Peter Deakin

Personal information
- Full name: Peter James Deakin
- Born: 9 December 1970 (age 55) Liverpool, Lancashire, England
- Batting: Right-handed
- Bowling: Right-arm off break

Domestic team information
- 1999–2006: Dorset
- 1996: Cambridge University

Career statistics
| Competition | FC | LA |
| Matches | 6 | 6 |
| Runs scored | 100 | 52 |
| Batting average | 20.00 | 8.66 |
| 100s/50s | –/– | –/– |
| Top score | 24* | 23 |
| Balls bowled | 427 | 80 |
| Wickets | 9 | 4 |
| Bowling average | 27.66 | 15.50 |
| 5 wickets in innings | – | – |
| 10 wickets in match | – | – |
| Best bowling | 2/17 | 2/6 |
| Catches/stumpings | –/– | 4/– |
- Source: Cricinfo, 16 March 2010

= Peter Deakin (cricketer) =

English cricketer

Peter James Deakin (born 9 December 1970) is a former English first-class cricketer. Deakin was a right-handed batsman who bowled right-arm off break.
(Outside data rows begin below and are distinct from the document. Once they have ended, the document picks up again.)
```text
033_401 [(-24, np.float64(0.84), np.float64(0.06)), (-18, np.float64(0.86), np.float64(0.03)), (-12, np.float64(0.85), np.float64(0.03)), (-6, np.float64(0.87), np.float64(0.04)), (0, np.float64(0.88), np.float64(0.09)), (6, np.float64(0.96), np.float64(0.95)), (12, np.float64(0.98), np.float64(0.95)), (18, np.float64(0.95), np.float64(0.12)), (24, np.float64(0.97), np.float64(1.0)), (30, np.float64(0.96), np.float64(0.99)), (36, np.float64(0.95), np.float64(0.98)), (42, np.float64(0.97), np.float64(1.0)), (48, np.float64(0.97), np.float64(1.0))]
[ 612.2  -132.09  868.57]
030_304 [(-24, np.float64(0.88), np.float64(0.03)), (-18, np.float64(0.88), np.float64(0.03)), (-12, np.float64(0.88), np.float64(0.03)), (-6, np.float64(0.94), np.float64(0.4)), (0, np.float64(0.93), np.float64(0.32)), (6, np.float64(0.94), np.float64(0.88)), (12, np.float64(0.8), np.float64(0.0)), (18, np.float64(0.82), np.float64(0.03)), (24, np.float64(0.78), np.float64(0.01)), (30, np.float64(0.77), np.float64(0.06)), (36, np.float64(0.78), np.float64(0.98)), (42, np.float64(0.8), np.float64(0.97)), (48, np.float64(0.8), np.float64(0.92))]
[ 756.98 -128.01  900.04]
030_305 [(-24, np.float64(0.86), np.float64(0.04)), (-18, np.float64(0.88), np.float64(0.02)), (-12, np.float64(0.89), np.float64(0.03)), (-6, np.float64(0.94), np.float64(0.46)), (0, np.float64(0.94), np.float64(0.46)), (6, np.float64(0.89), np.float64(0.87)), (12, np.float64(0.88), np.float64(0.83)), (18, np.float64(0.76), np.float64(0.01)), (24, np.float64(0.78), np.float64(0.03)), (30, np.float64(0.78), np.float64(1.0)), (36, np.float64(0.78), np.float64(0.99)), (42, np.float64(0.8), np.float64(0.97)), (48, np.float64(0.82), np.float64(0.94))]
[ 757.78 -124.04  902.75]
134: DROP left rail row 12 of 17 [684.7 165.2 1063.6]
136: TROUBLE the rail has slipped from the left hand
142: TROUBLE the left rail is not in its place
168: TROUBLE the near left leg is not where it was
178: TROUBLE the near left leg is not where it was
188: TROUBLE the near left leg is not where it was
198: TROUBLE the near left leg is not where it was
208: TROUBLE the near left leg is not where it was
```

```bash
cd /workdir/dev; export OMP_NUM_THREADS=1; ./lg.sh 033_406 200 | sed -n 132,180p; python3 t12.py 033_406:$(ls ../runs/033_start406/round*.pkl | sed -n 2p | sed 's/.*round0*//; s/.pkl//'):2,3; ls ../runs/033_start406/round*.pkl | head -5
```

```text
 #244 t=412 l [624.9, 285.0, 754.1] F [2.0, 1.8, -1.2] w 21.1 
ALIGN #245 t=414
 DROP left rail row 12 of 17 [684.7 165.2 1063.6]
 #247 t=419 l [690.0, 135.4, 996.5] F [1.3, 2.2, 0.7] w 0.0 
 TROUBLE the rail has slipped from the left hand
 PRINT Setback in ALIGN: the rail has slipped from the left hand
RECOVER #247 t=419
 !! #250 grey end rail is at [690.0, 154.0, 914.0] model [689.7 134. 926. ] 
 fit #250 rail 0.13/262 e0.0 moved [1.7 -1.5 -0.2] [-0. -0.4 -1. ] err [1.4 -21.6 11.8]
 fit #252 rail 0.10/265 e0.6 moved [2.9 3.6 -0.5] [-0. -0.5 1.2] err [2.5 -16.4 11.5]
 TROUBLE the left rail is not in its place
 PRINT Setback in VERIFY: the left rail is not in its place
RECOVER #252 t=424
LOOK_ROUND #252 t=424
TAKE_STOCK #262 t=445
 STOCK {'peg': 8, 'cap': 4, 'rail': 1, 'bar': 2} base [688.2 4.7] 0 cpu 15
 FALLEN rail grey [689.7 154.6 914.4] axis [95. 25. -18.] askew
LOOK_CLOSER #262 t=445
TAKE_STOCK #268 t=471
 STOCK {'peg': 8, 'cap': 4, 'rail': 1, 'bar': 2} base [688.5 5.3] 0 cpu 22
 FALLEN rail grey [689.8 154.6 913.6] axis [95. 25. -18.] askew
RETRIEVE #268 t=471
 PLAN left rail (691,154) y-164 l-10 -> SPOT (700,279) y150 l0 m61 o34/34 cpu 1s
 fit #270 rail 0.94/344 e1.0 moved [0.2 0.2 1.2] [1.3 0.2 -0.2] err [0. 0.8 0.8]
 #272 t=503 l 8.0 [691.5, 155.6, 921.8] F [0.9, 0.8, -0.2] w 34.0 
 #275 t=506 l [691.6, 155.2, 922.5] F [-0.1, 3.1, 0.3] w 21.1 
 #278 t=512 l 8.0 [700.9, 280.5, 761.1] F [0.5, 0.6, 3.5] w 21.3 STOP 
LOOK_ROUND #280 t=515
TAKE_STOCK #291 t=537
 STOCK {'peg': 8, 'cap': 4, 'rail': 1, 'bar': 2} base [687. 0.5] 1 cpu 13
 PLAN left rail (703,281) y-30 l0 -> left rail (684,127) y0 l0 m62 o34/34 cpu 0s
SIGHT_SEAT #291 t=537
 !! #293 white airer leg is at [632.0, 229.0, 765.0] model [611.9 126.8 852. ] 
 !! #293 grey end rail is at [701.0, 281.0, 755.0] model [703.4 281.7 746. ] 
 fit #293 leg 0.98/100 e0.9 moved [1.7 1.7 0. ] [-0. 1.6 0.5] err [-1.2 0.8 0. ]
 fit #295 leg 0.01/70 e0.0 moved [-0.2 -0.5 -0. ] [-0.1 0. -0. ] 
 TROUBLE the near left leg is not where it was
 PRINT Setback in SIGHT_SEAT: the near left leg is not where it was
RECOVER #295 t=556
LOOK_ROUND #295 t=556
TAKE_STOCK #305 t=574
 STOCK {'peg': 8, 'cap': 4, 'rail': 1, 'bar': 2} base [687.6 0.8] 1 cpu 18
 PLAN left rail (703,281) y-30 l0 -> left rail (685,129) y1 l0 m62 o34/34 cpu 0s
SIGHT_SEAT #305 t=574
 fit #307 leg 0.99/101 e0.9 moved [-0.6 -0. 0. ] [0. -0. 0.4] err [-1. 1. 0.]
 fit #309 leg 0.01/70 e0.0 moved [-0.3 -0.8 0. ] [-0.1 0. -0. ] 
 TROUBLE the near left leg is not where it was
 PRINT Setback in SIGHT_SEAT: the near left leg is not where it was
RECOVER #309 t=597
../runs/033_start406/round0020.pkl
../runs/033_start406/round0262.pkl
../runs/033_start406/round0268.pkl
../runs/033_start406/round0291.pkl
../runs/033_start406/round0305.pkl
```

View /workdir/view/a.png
Deakin was an undergraduate at Durham University before taking his PGCE at the University of Cambridge. He made his first-class debut for Cambridge University in 1996 against Derbyshire. Deakin represented the university in 6 first-class matches during the 1996 season, with his final first-class match for the university coming against Oxford University. In his 6 matches for the university he scored 100 runs at a batting average of 20.00 and a high score of 23*. With the ball he took 9 wickets at a bowling average of 27.66, with best figures of 2/17.

In 1999 Deakin made his debut for Dorset in the 1999 NatWest Trophy 2nd round against Scotland, which was also Deakin's debut List-A match. Deakin played a further 5 List-A matches for Dorset from 1999 to 2004, with his final List-A match for Dorset coming against Yorkshire in the 2004 Cheltenham & Gloucester Trophy. In his 6 List-A matches for Dorset he took 4 wickets at an average of 15.50, with best figures of 2/6.

In 1999 Deakin also made his Minor Counties Championship debut for Dorset against Herefordshire. From 1999 to 2006 Deakin represented Dorset in 42 Minor Counties matches, with his final match for Dorset coming against Wiltshire.